To: Paul Engel who wrote (38634)11/3/1997 6:50:00 PM
From: mauser96  Respond to of 186894
 
Paul...Reading your posts and the article in Fortune, it looks like Merced is going to be a frightfully complex chip. It is the the first 3 in 1 chip, the menage a trois of microprocessors. Yields will probably be poor in the begining and it will be very expensive for a long time, based on it's complexity and the fairly large physical size needed.
I presume when enough new software comes out, the x86 and HP part of the chip can be dropped giving a much cheaper chip for mass sales.

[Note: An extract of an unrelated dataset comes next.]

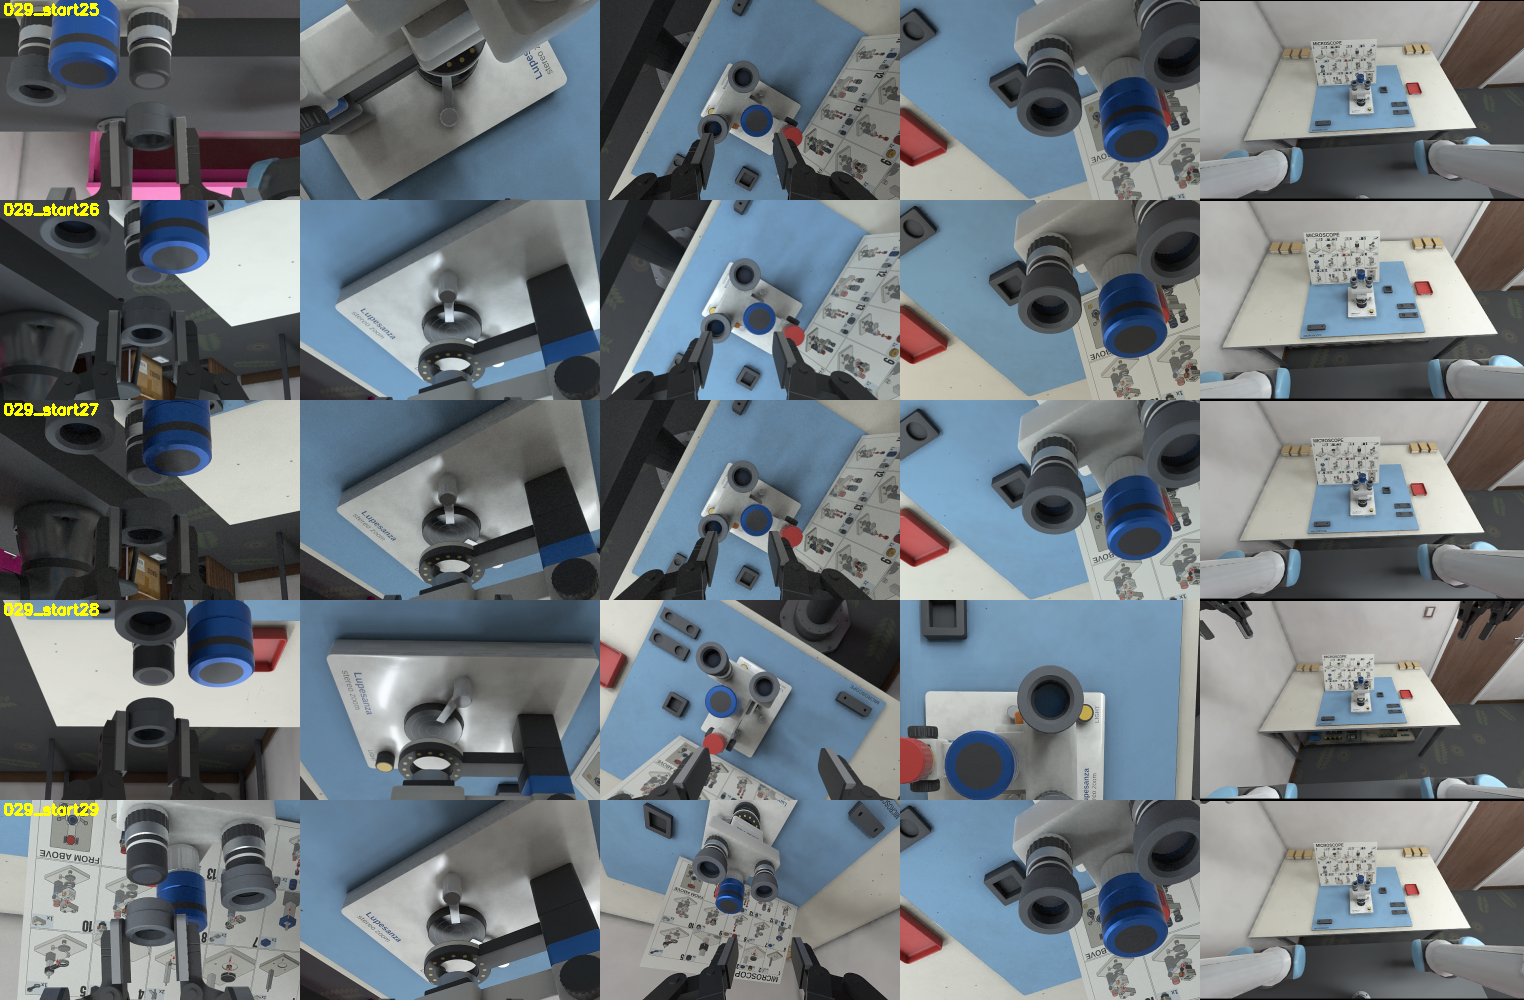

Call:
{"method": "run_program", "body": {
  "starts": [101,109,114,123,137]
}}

In the meantime the average consumer will probably have to get by with PII derivatives. I wonder if the Pentium family design has enough growth left in it to stay a leader over the next 4 or 5 years. About the only way I can see that it can be improved a lot is with smaller line sizes, a trick competition can use just as easily. That would limit Intel's advantages to primarily higher volume, better manufacturing, and a bigger advertising budget. These are not inconsequential advantages, but I would be happier if they had a technolgy advantage also. The stock price would do better with a technology "story" to help support the price. The mass market for Merced is too far away to be much help . (This might not be the case with a small, no earnings company which are often judged on expectations alone. Intel is too big for this)
Merced sales should boom for servers and multi Cpu applications very quickly, beacaue it's multiuse abilities means in can be made in large volume, with the resulting decreased costs.